Originariamente, l’Associazione era partita con l’obiettivo di aiutare i singoli, ma ci siamo presto resi conto che assistere una persona singola è molto difficile, perché spesso si corre il rischio di incappare in individui che se ne approfittano. Avendo capito che non fosse quella la strada da percorrere, ci siamo buttati sull’aiuto collettivo facendo sentire la nostra presenza sul territorio. Tra diverse segnalazioni e richieste abbiamo collaborato nel nostro piccolo con la Caritas diocesana, con la scuola elementare di San Prospero, con l’Associazione di Promozione Sociale “Il Filodijuta”, nonché con la Croce Rossa di Parma e l’Assistenza Pubblica. La nostra Associazione si fonda sul contributo di volontari, che ogni anno versano una quota che ci permette di adempiere ai nostri piccoli e grandi progetti.
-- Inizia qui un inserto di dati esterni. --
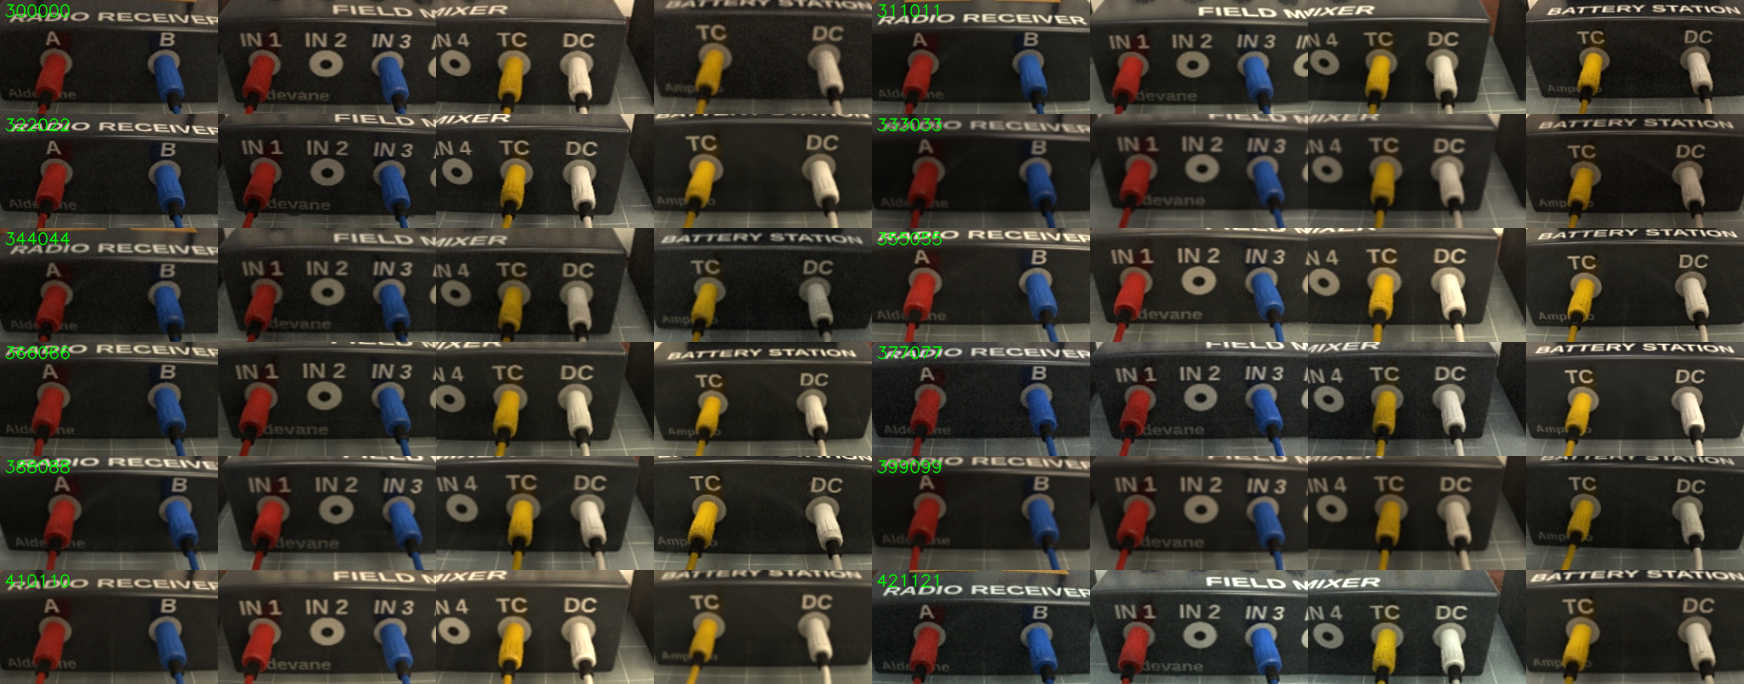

Tra questi ricordiamo l’acquisto di un’ambulanza pediatrica donata alla Croce Rossa, e di un nuovo pulmino per il trasporto di persone affette da disabilità per la Pubblica, entrambi dedicati a Tommy. Inoltre, insieme a “Il Filodijuta” abbiamo intitolato a Tommy una scuola materna a Pankhali, in Bangladesh, che noi sostenevamo anche e soprattutto grazie alla “Corsa di Tommy”. Quest’ultima poi era un evento davvero molto sentito, tanto che ancora oggi in moltissimi mi chiedono notizie a riguardo, nonostante non siamo più riusciti ad organizzarlo a causa della pandemia.

Vi sono poi altre occasioni per raccogliere fondi, come pranzi, recite e festività, come quella di Santa Lucia, per la quale lo scorso anno abbiamo acquistato colori e materiale scolastico per la Caritas, mentre quest’anno ci siamo concentrati su cuffie e sciarpe. Infine, come detto, contiamo sul contributo annuale degli associati, che a dirla tutta non sono tantissimi, e per la maggior parte fuori Parma. Quando possibile, dove vediamo che si possa aiutare, interveniamo, sempre occupandoci di bambini.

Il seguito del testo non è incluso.